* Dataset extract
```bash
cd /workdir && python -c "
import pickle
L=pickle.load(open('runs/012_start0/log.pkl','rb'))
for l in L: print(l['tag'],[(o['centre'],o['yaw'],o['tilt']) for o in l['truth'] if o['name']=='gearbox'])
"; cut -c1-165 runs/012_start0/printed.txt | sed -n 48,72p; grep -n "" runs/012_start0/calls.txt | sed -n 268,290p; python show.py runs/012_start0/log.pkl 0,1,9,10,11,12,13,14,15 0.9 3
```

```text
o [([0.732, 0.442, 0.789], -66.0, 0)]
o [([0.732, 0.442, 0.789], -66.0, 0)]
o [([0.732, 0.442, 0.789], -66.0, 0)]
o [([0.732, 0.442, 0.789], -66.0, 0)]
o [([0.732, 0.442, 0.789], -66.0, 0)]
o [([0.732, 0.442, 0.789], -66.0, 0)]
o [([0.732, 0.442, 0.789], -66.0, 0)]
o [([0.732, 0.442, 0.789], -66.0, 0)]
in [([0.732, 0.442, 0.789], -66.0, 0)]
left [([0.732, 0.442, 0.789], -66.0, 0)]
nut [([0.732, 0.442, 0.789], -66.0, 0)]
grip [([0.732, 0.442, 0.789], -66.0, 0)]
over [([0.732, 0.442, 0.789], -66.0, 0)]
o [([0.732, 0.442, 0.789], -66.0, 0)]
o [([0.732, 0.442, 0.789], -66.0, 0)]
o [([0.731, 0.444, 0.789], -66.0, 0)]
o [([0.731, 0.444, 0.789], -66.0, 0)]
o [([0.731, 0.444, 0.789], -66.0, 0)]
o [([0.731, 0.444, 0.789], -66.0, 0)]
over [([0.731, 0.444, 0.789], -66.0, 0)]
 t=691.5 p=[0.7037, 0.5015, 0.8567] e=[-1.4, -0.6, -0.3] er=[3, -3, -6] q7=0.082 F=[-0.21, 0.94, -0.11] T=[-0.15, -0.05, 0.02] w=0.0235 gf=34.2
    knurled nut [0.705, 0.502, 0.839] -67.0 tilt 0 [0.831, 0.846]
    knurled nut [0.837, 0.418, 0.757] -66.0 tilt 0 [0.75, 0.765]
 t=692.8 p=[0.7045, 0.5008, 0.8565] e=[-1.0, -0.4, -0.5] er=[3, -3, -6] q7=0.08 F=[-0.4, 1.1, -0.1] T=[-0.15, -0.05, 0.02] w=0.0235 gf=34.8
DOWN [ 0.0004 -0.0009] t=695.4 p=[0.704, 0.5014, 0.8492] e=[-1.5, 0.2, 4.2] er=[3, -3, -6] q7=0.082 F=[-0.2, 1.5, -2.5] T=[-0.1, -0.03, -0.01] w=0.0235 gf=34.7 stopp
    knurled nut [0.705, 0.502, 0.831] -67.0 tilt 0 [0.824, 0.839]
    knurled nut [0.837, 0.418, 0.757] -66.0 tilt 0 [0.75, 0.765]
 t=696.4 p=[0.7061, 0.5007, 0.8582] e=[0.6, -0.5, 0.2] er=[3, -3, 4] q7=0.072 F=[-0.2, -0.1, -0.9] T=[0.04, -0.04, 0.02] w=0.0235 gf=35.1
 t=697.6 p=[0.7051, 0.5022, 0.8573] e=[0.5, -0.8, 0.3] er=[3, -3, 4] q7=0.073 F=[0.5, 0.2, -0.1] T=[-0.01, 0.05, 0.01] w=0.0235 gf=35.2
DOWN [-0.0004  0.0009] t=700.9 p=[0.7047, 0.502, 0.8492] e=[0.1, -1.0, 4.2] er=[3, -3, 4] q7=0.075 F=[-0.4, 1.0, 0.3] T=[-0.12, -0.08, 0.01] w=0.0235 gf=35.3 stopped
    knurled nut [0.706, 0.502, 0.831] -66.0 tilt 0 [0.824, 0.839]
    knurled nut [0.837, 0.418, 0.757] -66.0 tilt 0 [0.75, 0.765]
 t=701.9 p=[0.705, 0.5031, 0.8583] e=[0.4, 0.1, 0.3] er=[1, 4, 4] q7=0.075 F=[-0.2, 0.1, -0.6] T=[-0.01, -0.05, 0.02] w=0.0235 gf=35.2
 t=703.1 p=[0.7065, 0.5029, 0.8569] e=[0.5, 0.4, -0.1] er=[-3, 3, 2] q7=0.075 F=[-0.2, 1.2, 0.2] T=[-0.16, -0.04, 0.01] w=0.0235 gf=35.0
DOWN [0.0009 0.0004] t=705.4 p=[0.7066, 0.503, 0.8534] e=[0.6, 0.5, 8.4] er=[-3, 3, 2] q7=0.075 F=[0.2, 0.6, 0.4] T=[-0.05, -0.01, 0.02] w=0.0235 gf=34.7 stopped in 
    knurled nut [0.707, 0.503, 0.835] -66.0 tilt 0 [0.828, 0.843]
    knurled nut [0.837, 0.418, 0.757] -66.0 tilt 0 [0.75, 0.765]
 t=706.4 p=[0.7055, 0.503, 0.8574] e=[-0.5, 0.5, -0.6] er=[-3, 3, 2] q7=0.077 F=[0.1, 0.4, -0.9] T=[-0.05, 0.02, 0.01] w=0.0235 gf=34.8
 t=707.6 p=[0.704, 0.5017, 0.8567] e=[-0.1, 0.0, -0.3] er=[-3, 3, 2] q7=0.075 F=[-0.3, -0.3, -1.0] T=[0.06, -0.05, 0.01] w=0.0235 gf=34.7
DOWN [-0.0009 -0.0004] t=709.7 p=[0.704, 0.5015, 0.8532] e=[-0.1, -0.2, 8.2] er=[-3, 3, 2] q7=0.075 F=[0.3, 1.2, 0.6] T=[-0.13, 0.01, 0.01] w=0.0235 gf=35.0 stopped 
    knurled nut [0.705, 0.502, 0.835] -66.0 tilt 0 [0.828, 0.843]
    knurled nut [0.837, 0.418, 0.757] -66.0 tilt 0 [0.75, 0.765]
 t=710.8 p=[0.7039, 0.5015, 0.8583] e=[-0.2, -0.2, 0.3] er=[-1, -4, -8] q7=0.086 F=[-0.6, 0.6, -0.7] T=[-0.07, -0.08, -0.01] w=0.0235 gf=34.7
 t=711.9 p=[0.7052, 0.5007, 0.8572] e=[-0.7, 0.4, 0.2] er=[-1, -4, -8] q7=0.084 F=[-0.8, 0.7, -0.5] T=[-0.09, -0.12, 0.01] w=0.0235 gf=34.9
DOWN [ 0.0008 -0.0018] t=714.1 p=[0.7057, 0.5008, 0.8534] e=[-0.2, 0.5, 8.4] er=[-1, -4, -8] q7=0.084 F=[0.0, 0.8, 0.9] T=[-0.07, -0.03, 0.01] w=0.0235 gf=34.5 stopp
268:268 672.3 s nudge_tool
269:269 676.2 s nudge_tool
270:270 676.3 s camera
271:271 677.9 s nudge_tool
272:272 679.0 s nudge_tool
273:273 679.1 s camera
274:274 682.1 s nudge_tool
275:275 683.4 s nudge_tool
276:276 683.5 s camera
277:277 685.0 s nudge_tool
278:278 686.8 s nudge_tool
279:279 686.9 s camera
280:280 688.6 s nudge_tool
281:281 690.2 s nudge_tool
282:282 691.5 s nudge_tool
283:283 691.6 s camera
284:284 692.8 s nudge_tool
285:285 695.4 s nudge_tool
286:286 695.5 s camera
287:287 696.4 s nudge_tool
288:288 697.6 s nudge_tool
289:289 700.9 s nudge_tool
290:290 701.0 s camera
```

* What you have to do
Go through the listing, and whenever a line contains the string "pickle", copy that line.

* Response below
import pickle
L=pickle.load(open('runs/012_start0/log.pkl','rb'))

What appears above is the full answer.